TÜBİTAK’ın “Yaşam Öyküsü Dizisi”nden yayımlanan bilim insanı biyografilerinden biri olan kitap Alexander Graham Bell’in hayatını ve icatlarını popüler bir dil ile ve herkesin rahatça anlayabileceği bir şekilde anlatan bir eser. Kitabın (ve orijinalleri Oxford Üniversitesi tarafından hazırlanan serideki diğer biyografilerin) temel yaklaşımı, “bilim adamlarının kişisel öykülerini tarihsel arka planlarıyla birlikte anlatmak” ve Naomi Pasachoff’un bu kitabı da tam da bu prensip doğrultunda Bell’i tanımak için geniş kitlelere uygun bir resim çiziyor. “Yeni Türkiye”nin “Yeni TÜBİTAK”ı artık böyle bir seriyi yayınlar mı şüpheli ama bilime bir parça ilgi duyan herkesin okumaktan keyif alacağı bu dizide aralarında Darwin, Newton, Marie Curie ve Einstein’ın da yer aldığı pek çok kişi için yazılmış kitaplar var.
Kitabı sekiz bölüme ayıran Pasachoff bu bölümlerin başlığı olarak kullandığı cümleleri Bell’in yazılarından veya mektuplarından almış. Doyurucu bir görsel malzeme (Bell’in fotoğrafları, icatları için çalışırken yaptığı çizimler, icatlarının prototiplerinin resimleri vs.) içeren kitabın belki de en önemli yönlerinden biri Bell’in geniş kitleler tarafından bilindiğinin aksine sadece telefonun mucidi olmayıp birbirinden çok farklı alanlarda sabırla ve inatla “icat peşinde koştuğunu” gösteriyor olması. Büyükbabası ve babasından kendisine miras kalan ilginin sonucu olarak ses ve konuşma üzerine yaptığı çalışmalar ve sağırlar için geliştirdikleri, sonuçta onu temelde sesin iletilmesi demek olan telefonun icadına kadar götürmüş. Tek tel üzerinden aynı anda birden fazla telegraf iletmenin yollarını araştırırken telefonun icadına giden yolu keşfetmesi ve kitaptaki pek çok çalışmasının gösterdiği gibi herhangi bir icadı daha önce başkaları tarafından yapılmış çalışmaların üzerine inşa etmesi aslında bilimsel gelişmenin iki temel karakteristiğini de kanıtlıyor bize: Geniş ve yaratıcı düşünebilmek ve bilimsel birikime saygı içinde, o birikimi zenginleştirip ileride yapılacak çalışmaları da beslemek. Mezar taşında, bir kongrede söylediği “Mucit, dünyaya bakan ama gördüğüyle yetinmeyen insandır.
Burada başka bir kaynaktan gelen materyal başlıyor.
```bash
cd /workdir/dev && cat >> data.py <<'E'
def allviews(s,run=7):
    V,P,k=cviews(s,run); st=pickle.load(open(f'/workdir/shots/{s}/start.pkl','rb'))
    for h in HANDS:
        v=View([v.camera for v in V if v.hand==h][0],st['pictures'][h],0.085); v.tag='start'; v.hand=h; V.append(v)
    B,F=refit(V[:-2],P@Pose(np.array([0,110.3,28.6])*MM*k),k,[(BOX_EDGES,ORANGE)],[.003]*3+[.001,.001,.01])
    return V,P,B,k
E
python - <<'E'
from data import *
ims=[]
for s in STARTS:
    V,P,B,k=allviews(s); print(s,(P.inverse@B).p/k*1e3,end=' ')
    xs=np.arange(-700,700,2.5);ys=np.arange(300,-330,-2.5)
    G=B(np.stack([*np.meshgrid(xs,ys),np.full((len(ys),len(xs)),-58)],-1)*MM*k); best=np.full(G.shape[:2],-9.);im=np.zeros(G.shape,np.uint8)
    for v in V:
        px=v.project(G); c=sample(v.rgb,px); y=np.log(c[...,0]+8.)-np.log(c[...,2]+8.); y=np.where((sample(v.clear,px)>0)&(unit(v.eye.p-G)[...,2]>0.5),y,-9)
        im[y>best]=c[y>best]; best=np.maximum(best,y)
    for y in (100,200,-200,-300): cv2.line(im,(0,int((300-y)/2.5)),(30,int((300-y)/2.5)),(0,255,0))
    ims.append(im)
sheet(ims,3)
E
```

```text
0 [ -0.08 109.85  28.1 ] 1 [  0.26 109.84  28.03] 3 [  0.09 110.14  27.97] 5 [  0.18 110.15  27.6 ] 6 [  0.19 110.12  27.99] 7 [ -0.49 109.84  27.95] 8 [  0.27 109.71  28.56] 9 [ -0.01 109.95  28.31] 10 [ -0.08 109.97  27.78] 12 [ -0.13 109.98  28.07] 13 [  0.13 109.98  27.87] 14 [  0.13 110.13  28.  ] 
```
Gördüklerini geliştirmek, dünyaya yarar sağlamak ister.” cümlesi yazılı olan Bell kitaba göre tam da bu şekilde bakmış dünyaya.
Başta telefon üzerine olanlar olmak üzere çeşitli çalışmalarının teknik detaylarını kolay anlaşılır bilimsel bir dil ile açıklayan ve Bell’in kimileri tarafından eleştiri konusu olan çok farklı alanda aynı anda çalışma çabasını da anlatan kitapta hayli kısa bir kronoloji de yer alıyor, Bell’in hayatındaki önemli tarihleri sıralayan. Bell’in “uçan makine” (uçağa giden yoldaki denemelerden biri) için tasarladığı ve “düzgün dörtyüzlü” adını verdiği şeklin (dört yüzü de üçgenlerden oluşan dört yüzlü ve üç boyutlu şekil) yaklaşık otuz yıl sonra mimaride çok tercih edilen bir unsur olmasının bilimin türleri arasındaki ilişkinin çarpıcı bir örneği olarak yer aldığı kitap hem Bell’i tanımak hem de genel olarak bir bilim adamının düşünme şeklini ve yararlı olmak yolundaki çabalarını anlamak için iyi bir fırsat sağlıyor okuyucuya.